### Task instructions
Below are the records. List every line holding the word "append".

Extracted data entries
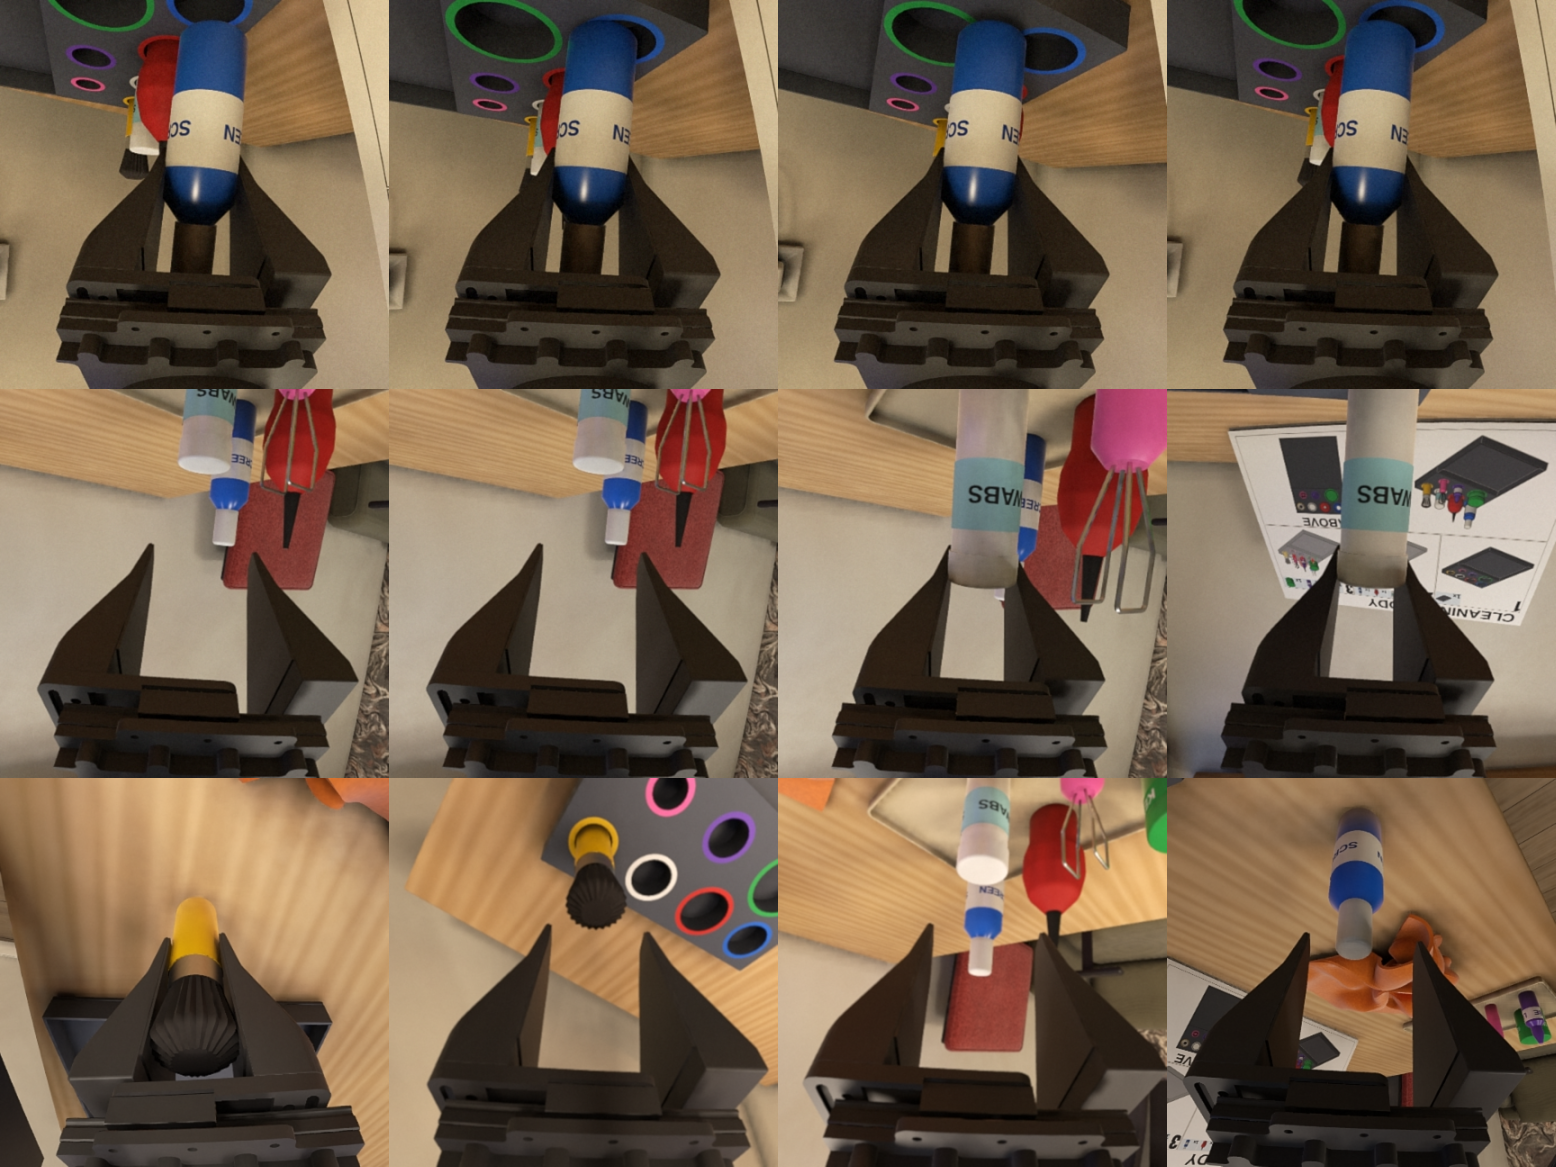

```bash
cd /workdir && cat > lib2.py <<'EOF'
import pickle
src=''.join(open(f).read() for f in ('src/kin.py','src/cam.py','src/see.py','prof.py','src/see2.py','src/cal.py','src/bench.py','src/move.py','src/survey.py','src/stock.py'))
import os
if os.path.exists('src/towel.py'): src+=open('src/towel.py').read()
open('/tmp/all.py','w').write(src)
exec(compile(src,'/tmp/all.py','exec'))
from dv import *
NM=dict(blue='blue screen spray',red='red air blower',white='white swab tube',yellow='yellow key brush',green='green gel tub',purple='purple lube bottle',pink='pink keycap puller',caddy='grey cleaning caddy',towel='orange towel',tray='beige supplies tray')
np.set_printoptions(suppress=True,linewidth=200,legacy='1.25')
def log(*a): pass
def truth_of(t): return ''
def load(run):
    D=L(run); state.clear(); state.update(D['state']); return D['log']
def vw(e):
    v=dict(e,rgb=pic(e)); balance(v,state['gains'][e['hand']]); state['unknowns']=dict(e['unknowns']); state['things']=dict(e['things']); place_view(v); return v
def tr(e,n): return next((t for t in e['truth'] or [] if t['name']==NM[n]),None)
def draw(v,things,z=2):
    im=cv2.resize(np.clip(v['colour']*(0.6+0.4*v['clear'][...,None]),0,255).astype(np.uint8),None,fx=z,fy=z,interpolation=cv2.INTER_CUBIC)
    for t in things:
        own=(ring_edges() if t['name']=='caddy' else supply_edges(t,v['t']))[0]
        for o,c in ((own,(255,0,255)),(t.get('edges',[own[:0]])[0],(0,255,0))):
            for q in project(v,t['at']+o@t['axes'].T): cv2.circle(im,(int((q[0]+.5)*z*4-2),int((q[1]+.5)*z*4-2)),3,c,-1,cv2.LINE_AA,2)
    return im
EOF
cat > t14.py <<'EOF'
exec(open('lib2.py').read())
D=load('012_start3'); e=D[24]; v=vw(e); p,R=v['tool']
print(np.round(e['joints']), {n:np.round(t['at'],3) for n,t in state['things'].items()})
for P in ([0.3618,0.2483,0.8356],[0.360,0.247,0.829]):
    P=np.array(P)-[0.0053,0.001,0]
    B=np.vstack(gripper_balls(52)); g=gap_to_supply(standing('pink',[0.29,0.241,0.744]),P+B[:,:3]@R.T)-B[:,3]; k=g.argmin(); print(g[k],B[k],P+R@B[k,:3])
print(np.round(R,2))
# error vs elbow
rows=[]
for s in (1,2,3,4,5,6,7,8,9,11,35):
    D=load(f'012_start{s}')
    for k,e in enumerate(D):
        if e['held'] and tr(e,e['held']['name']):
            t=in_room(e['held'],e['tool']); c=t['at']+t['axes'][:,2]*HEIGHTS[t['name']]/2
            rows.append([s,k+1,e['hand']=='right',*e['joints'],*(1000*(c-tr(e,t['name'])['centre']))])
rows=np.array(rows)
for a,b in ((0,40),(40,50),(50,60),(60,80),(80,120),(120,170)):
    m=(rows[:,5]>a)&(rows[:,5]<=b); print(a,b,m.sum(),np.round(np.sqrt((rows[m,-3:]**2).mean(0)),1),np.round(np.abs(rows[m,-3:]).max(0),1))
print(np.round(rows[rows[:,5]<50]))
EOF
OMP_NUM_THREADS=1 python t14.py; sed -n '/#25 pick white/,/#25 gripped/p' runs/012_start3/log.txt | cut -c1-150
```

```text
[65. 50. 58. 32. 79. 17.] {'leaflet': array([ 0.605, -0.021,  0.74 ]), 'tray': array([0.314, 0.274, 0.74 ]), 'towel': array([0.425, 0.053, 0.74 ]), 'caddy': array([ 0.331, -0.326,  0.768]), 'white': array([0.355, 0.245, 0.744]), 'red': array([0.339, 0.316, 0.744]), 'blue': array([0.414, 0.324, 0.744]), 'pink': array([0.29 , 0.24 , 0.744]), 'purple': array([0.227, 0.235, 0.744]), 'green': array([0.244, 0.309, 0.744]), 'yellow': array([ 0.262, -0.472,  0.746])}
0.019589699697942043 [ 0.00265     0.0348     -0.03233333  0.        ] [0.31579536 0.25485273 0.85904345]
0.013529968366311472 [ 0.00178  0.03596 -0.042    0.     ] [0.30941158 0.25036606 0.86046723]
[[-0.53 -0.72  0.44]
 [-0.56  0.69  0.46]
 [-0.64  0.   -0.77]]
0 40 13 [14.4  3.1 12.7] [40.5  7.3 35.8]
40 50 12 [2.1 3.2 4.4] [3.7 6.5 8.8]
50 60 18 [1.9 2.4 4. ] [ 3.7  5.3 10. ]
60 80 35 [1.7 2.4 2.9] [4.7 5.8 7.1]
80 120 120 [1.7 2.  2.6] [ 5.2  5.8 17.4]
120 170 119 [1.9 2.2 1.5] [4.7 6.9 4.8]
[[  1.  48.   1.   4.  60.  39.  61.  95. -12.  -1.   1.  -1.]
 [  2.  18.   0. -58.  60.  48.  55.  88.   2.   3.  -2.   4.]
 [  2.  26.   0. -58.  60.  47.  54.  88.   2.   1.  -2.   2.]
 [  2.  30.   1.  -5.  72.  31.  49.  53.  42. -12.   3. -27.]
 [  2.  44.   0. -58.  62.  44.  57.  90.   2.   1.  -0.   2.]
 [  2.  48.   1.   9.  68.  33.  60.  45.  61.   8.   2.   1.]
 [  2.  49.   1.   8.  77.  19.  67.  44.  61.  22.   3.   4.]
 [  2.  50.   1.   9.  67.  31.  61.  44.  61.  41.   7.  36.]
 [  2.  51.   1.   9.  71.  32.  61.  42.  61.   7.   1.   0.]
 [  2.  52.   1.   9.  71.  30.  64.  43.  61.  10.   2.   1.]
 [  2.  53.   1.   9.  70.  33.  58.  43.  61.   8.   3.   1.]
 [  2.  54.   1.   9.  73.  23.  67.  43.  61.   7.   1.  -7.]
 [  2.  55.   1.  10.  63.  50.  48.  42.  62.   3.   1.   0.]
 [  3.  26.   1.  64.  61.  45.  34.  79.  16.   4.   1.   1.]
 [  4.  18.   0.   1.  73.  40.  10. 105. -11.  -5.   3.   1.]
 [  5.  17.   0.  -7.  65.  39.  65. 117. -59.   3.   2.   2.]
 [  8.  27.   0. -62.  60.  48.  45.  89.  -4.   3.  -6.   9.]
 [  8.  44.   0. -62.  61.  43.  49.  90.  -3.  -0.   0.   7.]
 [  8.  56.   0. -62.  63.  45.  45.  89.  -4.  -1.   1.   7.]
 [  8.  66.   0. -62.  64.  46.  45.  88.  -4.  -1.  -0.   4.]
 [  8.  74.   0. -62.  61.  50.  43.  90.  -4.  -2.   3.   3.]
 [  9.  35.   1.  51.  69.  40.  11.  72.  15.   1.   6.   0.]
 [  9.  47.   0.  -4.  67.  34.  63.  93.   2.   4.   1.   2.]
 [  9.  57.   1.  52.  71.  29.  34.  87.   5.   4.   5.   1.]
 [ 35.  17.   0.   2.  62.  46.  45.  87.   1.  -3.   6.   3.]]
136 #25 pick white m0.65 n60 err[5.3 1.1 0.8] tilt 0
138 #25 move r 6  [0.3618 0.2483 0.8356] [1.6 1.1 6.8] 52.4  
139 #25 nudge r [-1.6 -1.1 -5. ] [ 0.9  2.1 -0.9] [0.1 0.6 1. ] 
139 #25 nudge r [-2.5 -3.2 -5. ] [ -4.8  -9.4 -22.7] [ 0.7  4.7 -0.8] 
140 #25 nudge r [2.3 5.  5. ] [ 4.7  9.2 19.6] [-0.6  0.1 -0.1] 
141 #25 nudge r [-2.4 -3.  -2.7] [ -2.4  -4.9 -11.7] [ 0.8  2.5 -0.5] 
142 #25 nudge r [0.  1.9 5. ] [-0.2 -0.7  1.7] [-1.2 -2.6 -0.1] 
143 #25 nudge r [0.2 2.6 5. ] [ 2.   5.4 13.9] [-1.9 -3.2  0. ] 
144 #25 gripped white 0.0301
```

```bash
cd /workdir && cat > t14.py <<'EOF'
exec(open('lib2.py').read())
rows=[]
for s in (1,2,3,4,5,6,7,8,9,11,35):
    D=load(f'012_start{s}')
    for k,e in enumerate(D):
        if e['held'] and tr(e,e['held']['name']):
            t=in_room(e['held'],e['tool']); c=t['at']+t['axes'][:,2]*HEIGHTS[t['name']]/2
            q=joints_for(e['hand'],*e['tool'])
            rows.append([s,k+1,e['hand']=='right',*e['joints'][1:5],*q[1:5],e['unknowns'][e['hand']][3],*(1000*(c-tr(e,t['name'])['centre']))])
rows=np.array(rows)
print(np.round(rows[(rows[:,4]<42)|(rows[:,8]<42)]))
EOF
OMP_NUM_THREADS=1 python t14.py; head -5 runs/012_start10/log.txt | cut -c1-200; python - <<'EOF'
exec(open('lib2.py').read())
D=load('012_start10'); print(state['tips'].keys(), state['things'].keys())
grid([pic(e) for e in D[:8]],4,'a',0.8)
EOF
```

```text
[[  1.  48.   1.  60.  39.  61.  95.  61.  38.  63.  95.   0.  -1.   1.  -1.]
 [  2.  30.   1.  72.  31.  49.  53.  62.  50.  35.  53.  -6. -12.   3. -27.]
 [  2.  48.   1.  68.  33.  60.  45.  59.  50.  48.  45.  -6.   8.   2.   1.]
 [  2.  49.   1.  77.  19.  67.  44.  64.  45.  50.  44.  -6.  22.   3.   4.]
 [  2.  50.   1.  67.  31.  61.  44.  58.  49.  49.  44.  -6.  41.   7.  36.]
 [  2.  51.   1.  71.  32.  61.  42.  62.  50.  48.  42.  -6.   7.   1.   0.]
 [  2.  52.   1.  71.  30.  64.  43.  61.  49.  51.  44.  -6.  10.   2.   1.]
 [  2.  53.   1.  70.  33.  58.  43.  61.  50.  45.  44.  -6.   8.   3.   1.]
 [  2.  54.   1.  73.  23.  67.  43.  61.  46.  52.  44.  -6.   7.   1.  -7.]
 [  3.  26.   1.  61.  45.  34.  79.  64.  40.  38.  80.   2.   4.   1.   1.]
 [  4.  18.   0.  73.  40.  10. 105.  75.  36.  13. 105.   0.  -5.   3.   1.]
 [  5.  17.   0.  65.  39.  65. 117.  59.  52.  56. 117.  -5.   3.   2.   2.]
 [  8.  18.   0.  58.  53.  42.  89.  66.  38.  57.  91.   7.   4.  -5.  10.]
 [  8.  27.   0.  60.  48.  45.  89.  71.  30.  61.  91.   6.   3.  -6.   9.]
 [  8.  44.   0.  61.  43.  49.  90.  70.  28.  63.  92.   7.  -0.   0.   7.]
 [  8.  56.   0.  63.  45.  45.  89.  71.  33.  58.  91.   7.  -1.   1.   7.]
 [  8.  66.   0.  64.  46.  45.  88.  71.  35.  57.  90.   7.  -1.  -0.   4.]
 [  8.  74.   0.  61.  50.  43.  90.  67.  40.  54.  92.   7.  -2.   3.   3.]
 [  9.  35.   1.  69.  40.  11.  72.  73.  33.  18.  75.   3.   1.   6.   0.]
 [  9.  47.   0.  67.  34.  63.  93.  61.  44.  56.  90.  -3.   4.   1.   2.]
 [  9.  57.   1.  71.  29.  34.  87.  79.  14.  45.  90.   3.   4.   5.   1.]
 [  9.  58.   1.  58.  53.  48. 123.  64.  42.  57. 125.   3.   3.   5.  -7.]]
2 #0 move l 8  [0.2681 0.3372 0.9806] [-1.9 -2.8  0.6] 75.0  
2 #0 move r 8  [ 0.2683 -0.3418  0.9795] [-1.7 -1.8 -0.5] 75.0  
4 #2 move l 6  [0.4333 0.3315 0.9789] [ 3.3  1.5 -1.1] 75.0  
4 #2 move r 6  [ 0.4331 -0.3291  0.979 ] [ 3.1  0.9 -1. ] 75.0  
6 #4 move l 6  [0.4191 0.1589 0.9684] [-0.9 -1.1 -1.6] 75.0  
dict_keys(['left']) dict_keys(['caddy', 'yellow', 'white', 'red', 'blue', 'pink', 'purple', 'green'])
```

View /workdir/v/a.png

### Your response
            rows.append([s,k+1,e['hand']=='right',*e['joints'],*(1000*(c-tr(e,t['name'])['centre']))])
            rows.append([s,k+1,e['hand']=='right',*e['joints'][1:5],*q[1:5],e['unknowns'][e['hand']][3],*(1000*(c-tr(e,t['name'])['centre']))])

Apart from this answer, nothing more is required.